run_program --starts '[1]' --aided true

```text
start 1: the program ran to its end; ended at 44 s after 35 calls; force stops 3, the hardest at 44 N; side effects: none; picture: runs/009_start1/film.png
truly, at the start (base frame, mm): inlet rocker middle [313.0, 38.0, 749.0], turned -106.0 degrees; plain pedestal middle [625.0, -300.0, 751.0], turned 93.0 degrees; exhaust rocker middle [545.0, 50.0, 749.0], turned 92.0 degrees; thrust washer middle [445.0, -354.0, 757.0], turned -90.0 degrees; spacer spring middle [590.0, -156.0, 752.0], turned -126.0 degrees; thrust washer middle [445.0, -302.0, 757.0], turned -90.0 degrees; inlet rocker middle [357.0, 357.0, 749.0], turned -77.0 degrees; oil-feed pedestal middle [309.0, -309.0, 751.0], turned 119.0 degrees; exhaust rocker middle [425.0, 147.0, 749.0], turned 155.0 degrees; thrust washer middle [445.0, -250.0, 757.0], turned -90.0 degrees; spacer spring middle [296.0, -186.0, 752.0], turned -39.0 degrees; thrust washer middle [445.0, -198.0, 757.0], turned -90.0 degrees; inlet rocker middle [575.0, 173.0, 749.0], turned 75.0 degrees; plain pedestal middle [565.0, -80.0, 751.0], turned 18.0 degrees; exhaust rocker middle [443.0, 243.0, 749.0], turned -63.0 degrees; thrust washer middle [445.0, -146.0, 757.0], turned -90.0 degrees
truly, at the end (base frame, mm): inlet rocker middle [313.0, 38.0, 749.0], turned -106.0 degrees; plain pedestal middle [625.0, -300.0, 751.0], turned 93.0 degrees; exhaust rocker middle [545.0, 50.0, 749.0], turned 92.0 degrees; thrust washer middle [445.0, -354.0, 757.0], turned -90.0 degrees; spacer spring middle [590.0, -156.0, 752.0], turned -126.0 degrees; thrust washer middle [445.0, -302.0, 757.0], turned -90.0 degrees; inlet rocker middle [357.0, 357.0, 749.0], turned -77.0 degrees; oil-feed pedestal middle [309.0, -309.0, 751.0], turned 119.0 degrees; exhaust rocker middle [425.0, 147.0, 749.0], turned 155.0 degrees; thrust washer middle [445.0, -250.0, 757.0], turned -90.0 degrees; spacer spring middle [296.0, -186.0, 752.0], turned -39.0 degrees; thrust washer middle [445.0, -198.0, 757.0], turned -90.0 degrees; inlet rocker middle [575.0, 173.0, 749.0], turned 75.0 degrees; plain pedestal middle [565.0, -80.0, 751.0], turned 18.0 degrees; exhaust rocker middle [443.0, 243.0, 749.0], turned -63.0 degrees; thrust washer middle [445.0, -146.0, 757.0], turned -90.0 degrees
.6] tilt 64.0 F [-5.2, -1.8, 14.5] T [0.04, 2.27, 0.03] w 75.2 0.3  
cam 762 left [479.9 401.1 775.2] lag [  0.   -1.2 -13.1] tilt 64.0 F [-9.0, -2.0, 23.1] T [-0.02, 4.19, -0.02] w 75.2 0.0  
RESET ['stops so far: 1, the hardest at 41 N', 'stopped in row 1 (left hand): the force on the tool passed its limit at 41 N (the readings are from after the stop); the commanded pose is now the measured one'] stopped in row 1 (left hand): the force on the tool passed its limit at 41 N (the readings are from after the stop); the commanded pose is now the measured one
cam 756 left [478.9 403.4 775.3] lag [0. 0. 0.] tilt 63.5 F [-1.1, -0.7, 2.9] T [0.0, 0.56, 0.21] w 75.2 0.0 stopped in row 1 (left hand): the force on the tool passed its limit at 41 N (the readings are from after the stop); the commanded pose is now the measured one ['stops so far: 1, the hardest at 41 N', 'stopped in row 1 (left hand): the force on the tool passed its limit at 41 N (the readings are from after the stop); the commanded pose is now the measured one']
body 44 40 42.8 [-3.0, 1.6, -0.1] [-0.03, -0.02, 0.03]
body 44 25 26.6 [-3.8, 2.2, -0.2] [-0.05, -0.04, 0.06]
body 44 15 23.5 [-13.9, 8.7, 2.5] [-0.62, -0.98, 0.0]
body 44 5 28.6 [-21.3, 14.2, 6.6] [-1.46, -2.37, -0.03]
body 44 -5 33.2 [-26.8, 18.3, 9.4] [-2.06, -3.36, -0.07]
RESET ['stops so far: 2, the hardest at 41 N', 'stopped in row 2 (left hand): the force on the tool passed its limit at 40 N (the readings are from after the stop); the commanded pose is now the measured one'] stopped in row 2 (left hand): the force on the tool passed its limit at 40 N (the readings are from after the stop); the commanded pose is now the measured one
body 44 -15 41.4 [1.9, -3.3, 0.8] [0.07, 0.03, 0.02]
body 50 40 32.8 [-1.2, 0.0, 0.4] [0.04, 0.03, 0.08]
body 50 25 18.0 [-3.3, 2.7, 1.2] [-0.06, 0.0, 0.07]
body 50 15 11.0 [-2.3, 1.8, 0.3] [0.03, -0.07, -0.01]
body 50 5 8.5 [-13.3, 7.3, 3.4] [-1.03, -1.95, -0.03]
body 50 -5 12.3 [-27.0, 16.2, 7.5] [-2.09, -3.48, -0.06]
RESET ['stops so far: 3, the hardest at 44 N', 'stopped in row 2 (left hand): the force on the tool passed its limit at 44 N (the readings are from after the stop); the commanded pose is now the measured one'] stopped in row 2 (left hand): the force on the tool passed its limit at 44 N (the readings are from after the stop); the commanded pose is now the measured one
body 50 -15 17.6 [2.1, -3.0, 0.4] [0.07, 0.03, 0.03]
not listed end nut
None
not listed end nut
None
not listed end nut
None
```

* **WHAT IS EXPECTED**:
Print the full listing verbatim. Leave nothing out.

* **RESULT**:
run_program --starts '[1]' --aided true

```text
start 1: the program ran to its end; ended at 44 s after 35 calls; force stops 3, the hardest at 44 N; side effects: none; picture: runs/009_start1/film.png
truly, at the start (base frame, mm): inlet rocker middle [313.0, 38.0, 749.0], turned -106.0 degrees; plain pedestal middle [625.0, -300.0, 751.0], turned 93.0 degrees; exhaust rocker middle [545.0, 50.0, 749.0], turned 92.0 degrees; thrust washer middle [445.0, -354.0, 757.0], turned -90.0 degrees; spacer spring middle [590.0, -156.0, 752.0], turned -126.0 degrees; thrust washer middle [445.0, -302.0, 757.0], turned -90.0 degrees; inlet rocker middle [357.0, 357.0, 749.0], turned -77.0 degrees; oil-feed pedestal middle [309.0, -309.0, 751.0], turned 119.0 degrees; exhaust rocker middle [425.0, 147.0, 749.0], turned 155.0 degrees; thrust washer middle [445.0, -250.0, 757.0], turned -90.0 degrees; spacer spring middle [296.0, -186.0, 752.0], turned -39.0 degrees; thrust washer middle [445.0, -198.0, 757.0], turned -90.0 degrees; inlet rocker middle [575.0, 173.0, 749.0], turned 75.0 degrees; plain pedestal middle [565.0, -80.0, 751.0], turned 18.0 degrees; exhaust rocker middle [443.0, 243.0, 749.0], turned -63.0 degrees; thrust washer middle [445.0, -146.0, 757.0], turned -90.0 degrees
truly, at the end (base frame, mm): inlet rocker middle [313.0, 38.0, 749.0], turned -106.0 degrees; plain pedestal middle [625.0, -300.0, 751.0], turned 93.0 degrees; exhaust rocker middle [545.0, 50.0, 749.0], turned 92.0 degrees; thrust washer middle [445.0, -354.0, 757.0], turned -90.0 degrees; spacer spring middle [590.0, -156.0, 752.0], turned -126.0 degrees; thrust washer middle [445.0, -302.0, 757.0], turned -90.0 degrees; inlet rocker middle [357.0, 357.0, 749.0], turned -77.0 degrees; oil-feed pedestal middle [309.0, -309.0, 751.0], turned 119.0 degrees; exhaust rocker middle [425.0, 147.0, 749.0], turned 155.0 degrees; thrust washer middle [445.0, -250.0, 757.0], turned -90.0 degrees; spacer spring middle [296.0, -186.0, 752.0], turned -39.0 degrees; thrust washer middle [445.0, -198.0, 757.0], turned -90.0 degrees; inlet rocker middle [575.0, 173.0, 749.0], turned 75.0 degrees; plain pedestal middle [565.0, -80.0, 751.0], turned 18.0 degrees; exhaust rocker middle [443.0, 243.0, 749.0], turned -63.0 degrees; thrust washer middle [445.0, -146.0, 757.0], turned -90.0 degrees
.6] tilt 64.0 F [-5.2, -1.8, 14.5] T [0.04, 2.27, 0.03] w 75.2 0.3  
cam 762 left [479.9 401.1 775.2] lag [  0.   -1.2 -13.1] tilt 64.0 F [-9.0, -2.0, 23.1] T [-0.02, 4.19, -0.02] w 75.2 0.0  
RESET ['stops so far: 1, the hardest at 41 N', 'stopped in row 1 (left hand): the force on the tool passed its limit at 41 N (the readings are from after the stop); the commanded pose is now the measured one'] stopped in row 1 (left hand): the force on the tool passed its limit at 41 N (the readings are from after the stop); the commanded pose is now the measured one
cam 756 left [478.9 403.4 775.3] lag [0. 0. 0.] tilt 63.5 F [-1.1, -0.7, 2.9] T [0.0, 0.56, 0.21] w 75.2 0.0 stopped in row 1 (left hand): the force on the tool passed its limit at 41 N (the readings are from after the stop); the commanded pose is now the measured one ['stops so far: 1, the hardest at 41 N', 'stopped in row 1 (left hand): the force on the tool passed its limit at 41 N (the readings are from after the stop); the commanded pose is now the measured one']
body 44 40 42.8 [-3.0, 1.6, -0.1] [-0.03, -0.02, 0.03]
body 44 25 26.6 [-3.8, 2.2, -0.2] [-0.05, -0.04, 0.06]
body 44 15 23.5 [-13.9, 8.7, 2.5] [-0.62, -0.98, 0.0]
body 44 5 28.6 [-21.3, 14.2, 6.6] [-1.46, -2.37, -0.03]
body 44 -5 33.2 [-26.8, 18.3, 9.4] [-2.06, -3.36, -0.07]
RESET ['stops so far: 2, the hardest at 41 N', 'stopped in row 2 (left hand): the force on the tool passed its limit at 40 N (the readings are from after the stop); the commanded pose is now the measured one'] stopped in row 2 (left hand): the force on the tool passed its limit at 40 N (the readings are from after the stop); the commanded pose is now the measured one
body 44 -15 41.4 [1.9, -3.3, 0.8] [0.07, 0.03, 0.02]
body 50 40 32.8 [-1.2, 0.0, 0.4] [0.04, 0.03, 0.08]
body 50 25 18.0 [-3.3, 2.7, 1.2] [-0.06, 0.0, 0.07]
body 50 15 11.0 [-2.3, 1.8, 0.3] [0.03, -0.07, -0.01]
body 50 5 8.5 [-13.3, 7.3, 3.4] [-1.03, -1.95, -0.03]
body 50 -5 12.3 [-27.0, 16.2, 7.5] [-2.09, -3.48, -0.06]
RESET ['stops so far: 3, the hardest at 44 N', 'stopped in row 2 (left hand): the force on the tool passed its limit at 44 N (the readings are from after the stop); the commanded pose is now the measured one'] stopped in row 2 (left hand): the force on the tool passed its limit at 44 N (the readings are from after the stop); the commanded pose is now the measured one
body 50 -15 17.6 [2.1, -3.0, 0.4] [0.07, 0.03, 0.03]
not listed end nut
None
not listed end nut
None
not listed end nut
None
```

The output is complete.